The fact sheet also recommends organizations protect sensitive data belonging to customers or employees.

CISA recommends that organizations:

  • Know what personal and sensitive information is stored on the systems of the organization and who has access to it.
  • Implement physical security best practices from the Federal Trade Commission guide on protecting personal information.
  • Implement cybersecurity best practices by identifying the computers or servers where sensitive personal information is stored, encrypting sensitive information at rest and in transit, and implementing firewalls to protect networks and systems from malicious or unnecessary network traffic. The US agency also states that organizations should consider applying network segmentation.
  • Ensure your cyber incident response and communications plans include response and notification procedures for data breach incidents.

Regarding the implementation of a cyber incident response plan, CISA recommends taking the following actions:

  • Secure network operations and stop additional data loss by determining which systems were impacted and immediately isolate them. If it is not possible to take the impacted systems offline, disconnect the systems from the network by unplugging the network cable or removing them from Wi-Fi. If affected devices cannot be removed from the network or the network cannot be temporarily shut down, power them down to avoid an incident.
  • Then triage impacted systems for restoration and recovery, prioritizing based on criticality.
  • Document the activity conducted and perform a preliminary analysis.
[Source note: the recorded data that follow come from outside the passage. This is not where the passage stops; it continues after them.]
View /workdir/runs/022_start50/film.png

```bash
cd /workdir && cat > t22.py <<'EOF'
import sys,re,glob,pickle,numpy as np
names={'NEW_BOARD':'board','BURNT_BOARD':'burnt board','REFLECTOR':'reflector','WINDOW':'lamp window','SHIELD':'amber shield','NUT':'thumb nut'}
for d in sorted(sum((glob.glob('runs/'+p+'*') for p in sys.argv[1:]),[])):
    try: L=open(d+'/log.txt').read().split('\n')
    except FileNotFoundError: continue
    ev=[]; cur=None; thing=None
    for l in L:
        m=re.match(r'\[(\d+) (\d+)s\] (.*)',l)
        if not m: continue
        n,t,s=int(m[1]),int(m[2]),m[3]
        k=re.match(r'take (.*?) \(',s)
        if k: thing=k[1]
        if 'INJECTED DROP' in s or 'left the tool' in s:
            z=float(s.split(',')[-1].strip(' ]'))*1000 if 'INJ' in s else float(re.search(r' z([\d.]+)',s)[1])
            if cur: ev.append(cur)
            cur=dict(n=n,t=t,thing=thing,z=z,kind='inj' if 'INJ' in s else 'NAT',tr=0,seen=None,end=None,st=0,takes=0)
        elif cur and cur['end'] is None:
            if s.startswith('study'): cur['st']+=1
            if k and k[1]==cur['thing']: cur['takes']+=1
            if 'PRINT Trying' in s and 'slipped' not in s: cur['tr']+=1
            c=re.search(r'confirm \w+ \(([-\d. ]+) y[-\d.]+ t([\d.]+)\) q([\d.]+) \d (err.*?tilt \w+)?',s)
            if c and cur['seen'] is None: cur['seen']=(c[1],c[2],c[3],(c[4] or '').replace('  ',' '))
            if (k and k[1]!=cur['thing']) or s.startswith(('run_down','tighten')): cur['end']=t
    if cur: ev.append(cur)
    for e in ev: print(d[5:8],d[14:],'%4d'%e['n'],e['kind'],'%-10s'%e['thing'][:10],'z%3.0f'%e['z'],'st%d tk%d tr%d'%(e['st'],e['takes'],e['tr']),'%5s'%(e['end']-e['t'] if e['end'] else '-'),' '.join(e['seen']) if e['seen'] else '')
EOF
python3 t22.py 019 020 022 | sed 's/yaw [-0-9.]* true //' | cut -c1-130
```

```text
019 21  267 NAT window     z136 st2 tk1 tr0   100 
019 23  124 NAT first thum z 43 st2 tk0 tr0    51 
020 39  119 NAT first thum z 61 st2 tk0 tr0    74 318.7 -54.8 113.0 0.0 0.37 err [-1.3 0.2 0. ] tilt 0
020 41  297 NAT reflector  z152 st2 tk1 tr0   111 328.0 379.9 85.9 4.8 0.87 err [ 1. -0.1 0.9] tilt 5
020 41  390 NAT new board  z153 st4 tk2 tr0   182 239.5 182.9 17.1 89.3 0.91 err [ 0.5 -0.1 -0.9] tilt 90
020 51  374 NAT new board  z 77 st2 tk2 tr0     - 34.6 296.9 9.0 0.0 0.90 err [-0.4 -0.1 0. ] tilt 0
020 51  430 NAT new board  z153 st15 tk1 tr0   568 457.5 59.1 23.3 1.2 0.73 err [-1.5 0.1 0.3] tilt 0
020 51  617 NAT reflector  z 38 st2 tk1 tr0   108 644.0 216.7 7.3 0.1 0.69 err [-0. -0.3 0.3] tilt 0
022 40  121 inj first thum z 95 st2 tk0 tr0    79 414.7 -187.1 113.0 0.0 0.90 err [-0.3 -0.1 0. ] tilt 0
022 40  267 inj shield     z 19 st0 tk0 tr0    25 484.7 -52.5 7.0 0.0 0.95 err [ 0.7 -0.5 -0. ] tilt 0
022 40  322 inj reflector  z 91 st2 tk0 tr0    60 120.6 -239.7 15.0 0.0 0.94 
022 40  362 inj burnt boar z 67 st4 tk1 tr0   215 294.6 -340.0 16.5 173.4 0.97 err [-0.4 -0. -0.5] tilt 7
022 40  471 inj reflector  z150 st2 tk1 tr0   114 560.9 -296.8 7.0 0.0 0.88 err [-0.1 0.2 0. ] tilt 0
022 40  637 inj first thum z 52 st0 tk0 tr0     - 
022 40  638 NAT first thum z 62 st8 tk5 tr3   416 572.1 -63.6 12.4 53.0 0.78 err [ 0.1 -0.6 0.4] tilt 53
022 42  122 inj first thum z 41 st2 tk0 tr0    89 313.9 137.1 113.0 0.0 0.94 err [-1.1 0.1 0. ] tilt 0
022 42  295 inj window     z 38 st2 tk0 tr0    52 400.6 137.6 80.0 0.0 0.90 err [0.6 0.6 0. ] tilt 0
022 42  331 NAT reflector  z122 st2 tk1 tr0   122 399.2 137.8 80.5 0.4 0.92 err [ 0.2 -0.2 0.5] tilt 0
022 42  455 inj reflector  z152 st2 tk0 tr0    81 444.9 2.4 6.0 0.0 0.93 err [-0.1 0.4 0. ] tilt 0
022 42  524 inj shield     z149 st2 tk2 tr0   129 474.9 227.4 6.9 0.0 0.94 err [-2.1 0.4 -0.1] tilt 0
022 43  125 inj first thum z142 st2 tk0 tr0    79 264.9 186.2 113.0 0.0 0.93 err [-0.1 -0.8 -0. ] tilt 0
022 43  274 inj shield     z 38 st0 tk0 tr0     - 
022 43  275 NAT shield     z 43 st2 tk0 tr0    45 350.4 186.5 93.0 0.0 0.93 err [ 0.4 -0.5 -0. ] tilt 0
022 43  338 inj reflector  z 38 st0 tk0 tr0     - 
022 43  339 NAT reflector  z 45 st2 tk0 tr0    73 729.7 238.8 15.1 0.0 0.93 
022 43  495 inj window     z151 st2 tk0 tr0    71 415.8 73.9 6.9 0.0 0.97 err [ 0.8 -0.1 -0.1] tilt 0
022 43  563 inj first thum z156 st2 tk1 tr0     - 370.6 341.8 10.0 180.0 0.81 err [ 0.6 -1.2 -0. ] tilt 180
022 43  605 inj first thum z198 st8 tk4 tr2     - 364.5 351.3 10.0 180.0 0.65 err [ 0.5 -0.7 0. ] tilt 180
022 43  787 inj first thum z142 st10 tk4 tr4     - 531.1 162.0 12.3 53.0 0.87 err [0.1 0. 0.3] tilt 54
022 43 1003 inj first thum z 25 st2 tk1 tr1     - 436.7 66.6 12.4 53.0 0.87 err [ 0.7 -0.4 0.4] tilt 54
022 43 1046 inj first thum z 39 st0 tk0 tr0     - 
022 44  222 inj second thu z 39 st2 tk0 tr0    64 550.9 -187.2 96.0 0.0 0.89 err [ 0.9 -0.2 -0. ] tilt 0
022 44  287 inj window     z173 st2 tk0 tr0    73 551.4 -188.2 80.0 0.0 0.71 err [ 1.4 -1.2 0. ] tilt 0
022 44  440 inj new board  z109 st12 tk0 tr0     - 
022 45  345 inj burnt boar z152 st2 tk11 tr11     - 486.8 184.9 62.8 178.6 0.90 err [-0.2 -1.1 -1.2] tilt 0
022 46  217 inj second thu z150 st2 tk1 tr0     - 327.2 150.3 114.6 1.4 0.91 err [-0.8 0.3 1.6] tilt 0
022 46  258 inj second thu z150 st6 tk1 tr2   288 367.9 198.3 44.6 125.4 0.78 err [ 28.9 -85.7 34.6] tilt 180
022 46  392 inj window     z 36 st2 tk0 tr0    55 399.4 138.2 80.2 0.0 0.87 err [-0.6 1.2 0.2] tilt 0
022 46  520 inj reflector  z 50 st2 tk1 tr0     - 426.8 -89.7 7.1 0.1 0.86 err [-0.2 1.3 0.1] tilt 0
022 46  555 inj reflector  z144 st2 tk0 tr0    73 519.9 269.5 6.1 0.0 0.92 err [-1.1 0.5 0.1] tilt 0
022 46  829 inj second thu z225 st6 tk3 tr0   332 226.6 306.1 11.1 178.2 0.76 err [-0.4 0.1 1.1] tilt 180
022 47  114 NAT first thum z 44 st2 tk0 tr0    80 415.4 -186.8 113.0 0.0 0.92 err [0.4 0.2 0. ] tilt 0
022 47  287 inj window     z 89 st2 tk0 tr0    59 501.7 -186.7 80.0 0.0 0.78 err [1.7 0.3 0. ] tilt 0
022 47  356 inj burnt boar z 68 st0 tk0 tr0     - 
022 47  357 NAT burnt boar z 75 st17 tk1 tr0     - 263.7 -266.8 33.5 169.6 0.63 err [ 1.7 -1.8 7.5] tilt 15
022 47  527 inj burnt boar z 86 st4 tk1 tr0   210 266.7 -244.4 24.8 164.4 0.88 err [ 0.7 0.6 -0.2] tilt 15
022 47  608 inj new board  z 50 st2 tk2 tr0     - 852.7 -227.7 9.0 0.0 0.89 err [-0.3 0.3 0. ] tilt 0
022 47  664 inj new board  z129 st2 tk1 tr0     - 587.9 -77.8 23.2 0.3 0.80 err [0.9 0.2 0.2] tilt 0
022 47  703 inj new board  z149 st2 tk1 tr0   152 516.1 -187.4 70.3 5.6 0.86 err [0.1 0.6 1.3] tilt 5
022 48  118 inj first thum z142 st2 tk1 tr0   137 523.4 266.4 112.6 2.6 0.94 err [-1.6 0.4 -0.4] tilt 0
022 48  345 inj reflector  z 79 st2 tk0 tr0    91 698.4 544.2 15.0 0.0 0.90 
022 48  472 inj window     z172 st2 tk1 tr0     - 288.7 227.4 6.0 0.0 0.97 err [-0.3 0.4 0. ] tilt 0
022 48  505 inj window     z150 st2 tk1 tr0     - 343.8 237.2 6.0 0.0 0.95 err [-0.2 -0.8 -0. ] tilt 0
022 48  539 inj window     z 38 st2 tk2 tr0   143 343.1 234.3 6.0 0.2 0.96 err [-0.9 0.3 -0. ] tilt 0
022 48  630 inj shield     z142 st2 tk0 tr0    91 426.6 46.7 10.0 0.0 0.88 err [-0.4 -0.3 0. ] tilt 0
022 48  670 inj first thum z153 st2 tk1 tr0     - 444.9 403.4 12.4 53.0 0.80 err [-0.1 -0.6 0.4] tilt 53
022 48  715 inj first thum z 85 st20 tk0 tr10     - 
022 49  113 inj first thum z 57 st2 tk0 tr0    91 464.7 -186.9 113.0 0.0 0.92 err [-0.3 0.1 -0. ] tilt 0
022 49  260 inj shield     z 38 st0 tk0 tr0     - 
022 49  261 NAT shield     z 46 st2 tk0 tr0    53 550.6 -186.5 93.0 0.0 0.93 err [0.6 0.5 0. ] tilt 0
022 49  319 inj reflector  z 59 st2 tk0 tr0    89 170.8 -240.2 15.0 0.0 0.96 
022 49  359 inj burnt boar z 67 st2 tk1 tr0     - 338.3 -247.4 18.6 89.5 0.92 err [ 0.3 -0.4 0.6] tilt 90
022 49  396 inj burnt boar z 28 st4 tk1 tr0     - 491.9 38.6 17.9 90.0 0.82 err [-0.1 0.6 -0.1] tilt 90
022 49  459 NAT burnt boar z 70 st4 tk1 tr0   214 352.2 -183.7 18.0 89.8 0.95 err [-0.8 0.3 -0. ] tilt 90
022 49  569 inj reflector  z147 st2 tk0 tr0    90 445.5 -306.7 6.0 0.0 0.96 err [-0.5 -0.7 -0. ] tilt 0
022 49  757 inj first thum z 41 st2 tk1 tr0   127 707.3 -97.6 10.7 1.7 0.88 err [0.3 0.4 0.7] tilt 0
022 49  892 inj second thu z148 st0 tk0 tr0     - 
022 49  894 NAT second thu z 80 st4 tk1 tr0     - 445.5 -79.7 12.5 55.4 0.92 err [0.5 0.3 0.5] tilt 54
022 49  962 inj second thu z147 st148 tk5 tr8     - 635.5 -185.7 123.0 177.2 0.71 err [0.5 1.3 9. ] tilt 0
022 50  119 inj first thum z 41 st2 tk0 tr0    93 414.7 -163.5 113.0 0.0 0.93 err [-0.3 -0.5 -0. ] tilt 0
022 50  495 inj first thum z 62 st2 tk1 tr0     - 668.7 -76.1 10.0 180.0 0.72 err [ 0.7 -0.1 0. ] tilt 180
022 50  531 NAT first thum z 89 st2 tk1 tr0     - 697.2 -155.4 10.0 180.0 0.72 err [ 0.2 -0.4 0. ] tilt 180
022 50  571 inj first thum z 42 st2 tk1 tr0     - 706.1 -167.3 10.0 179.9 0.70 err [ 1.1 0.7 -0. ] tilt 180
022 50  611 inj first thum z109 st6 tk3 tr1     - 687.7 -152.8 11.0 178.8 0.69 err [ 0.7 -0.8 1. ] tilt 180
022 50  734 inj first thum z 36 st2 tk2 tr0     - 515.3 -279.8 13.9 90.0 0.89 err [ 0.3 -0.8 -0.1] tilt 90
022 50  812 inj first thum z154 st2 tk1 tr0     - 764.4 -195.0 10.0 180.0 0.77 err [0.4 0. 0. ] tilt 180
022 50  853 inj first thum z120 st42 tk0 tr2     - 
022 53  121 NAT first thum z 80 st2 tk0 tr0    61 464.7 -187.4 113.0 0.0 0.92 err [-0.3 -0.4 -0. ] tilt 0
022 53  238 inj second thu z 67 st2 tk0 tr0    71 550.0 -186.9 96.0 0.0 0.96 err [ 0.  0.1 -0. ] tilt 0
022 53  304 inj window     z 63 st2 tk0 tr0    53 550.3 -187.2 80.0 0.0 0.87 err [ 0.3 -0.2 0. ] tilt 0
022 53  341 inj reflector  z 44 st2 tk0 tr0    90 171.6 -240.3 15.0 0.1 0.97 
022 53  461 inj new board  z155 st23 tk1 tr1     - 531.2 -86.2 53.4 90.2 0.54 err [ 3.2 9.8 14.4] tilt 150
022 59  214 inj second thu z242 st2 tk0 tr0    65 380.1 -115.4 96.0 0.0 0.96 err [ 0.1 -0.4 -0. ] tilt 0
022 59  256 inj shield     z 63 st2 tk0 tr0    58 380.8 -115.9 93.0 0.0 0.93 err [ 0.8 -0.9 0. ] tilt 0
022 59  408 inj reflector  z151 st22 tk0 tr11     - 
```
Never pay a ransom to threat actors. The guideline suggests engaging internal and external teams and stakeholders to inform them of how they can help the impacted organization mitigate, respond to, and recover from the security breach. Organizations must collect any relevant logs and artifacts on the impacted system and analyze them in order to extract indicators of compromise and use them to determine the extent of the infection.
  • Of course, the US Agency invites victims of ransomware to report the incident to CISA, the local FBI field office, the FBI Internet Crime Complaint Center, or their local U.S. Secret Service office.

In July, the CISA has released the Ransomware Readiness Assessment (RRA), a new ransomware self-assessment security audit tool for the agency’s Cyber Security Evaluation Tool (CSET). RRA could be used by organizations to determine their level of exposure to ransomware attacks against their information technology (IT), operational technology (OT), or industrial control system (ICS) assets.